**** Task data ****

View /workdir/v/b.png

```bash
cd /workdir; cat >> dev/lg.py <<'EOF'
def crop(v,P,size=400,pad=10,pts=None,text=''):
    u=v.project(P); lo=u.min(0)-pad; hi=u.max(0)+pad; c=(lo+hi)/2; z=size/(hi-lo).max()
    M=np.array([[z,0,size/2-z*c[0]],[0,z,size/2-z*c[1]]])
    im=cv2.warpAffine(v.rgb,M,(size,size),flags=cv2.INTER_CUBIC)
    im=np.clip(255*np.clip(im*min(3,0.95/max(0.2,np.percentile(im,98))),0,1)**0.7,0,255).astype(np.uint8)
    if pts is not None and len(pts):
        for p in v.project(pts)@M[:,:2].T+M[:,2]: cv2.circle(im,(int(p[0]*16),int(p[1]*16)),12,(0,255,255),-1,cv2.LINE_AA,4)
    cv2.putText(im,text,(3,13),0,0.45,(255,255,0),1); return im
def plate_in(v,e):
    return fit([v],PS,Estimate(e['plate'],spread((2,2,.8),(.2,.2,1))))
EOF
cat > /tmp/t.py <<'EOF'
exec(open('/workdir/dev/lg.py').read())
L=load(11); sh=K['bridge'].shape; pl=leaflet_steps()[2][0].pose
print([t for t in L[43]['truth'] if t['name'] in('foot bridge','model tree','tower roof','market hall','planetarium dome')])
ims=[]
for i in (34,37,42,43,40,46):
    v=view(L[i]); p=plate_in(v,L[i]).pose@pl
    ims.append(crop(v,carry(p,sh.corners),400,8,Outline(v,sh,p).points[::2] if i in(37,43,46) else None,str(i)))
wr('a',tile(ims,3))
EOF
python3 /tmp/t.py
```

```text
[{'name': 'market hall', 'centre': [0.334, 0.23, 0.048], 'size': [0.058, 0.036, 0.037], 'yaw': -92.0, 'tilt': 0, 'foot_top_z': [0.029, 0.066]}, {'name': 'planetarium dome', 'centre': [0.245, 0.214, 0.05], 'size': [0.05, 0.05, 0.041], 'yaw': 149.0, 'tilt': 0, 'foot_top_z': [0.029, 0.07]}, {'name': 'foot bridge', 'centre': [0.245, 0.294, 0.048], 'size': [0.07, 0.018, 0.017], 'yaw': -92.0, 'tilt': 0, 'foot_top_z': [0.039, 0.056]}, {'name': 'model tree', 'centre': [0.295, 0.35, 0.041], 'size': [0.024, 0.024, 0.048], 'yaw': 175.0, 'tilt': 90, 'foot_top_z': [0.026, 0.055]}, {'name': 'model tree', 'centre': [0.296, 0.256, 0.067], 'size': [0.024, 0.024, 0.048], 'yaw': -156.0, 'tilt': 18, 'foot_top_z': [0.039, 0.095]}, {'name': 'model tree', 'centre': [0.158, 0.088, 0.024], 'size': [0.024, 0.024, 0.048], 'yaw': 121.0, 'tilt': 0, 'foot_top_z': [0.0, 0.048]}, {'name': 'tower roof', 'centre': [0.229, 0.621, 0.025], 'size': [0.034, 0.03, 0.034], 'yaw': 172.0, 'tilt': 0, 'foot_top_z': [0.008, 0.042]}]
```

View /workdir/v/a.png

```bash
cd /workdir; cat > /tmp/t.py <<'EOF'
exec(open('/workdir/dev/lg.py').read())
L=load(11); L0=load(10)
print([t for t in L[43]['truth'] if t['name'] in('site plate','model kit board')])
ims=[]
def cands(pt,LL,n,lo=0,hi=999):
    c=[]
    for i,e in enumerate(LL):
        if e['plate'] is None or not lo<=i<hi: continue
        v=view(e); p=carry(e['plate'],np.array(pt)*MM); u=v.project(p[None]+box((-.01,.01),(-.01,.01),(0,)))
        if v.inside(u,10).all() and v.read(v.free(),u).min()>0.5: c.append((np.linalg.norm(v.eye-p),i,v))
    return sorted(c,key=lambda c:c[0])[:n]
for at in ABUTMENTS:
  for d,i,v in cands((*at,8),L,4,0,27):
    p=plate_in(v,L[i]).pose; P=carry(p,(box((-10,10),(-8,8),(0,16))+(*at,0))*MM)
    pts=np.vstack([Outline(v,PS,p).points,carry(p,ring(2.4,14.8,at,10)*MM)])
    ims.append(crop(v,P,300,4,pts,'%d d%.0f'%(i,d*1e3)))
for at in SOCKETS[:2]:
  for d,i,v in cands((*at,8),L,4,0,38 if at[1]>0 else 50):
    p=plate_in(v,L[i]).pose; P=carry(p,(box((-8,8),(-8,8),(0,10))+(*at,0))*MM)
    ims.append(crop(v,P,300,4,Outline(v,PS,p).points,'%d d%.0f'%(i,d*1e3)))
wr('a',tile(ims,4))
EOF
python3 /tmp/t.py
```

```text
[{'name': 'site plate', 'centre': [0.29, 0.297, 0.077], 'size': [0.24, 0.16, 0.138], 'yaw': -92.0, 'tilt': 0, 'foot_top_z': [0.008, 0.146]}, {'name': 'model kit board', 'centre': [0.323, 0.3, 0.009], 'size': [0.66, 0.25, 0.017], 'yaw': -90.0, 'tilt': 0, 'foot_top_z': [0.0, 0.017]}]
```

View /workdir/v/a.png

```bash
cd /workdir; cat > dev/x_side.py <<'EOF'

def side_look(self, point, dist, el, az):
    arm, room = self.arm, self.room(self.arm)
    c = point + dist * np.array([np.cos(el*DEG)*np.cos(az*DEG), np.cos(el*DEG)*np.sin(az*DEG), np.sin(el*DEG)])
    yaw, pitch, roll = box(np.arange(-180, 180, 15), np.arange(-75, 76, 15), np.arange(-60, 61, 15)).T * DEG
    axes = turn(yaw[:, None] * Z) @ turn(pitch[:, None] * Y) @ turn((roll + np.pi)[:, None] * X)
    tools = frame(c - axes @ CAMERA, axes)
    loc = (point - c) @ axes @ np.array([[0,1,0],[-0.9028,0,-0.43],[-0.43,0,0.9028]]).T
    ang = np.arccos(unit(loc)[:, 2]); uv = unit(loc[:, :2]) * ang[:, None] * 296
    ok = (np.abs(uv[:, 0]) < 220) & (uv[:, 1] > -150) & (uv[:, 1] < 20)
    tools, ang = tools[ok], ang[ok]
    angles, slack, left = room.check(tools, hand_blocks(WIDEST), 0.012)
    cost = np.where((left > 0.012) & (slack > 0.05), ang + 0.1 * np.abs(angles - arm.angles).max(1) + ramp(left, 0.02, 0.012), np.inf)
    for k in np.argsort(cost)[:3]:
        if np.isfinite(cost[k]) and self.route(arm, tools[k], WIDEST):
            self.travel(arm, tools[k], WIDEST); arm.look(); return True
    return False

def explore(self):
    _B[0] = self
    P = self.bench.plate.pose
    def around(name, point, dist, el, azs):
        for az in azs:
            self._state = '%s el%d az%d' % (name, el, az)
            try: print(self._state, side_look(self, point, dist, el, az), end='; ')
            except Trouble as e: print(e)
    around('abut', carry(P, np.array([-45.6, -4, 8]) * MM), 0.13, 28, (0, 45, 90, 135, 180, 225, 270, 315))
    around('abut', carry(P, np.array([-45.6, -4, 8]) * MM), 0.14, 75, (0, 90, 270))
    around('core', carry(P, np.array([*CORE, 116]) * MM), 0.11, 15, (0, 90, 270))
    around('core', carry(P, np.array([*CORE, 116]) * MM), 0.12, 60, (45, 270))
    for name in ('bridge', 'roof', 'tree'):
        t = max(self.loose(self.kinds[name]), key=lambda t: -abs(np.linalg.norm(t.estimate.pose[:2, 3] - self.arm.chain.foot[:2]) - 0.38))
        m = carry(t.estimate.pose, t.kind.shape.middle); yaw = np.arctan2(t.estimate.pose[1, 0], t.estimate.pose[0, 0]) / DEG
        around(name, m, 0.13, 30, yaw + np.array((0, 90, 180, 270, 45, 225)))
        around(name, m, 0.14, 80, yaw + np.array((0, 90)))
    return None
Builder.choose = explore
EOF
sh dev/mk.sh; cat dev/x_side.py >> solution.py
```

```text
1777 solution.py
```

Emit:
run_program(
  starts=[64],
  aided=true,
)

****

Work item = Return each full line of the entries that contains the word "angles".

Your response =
    angles, slack, left = room.check(tools, hand_blocks(WIDEST), 0.012)
    cost = np.where((left > 0.012) & (slack > 0.05), ang + 0.1 * np.abs(angles - arm.angles).max(1) + ramp(left, 0.02, 0.012), np.inf)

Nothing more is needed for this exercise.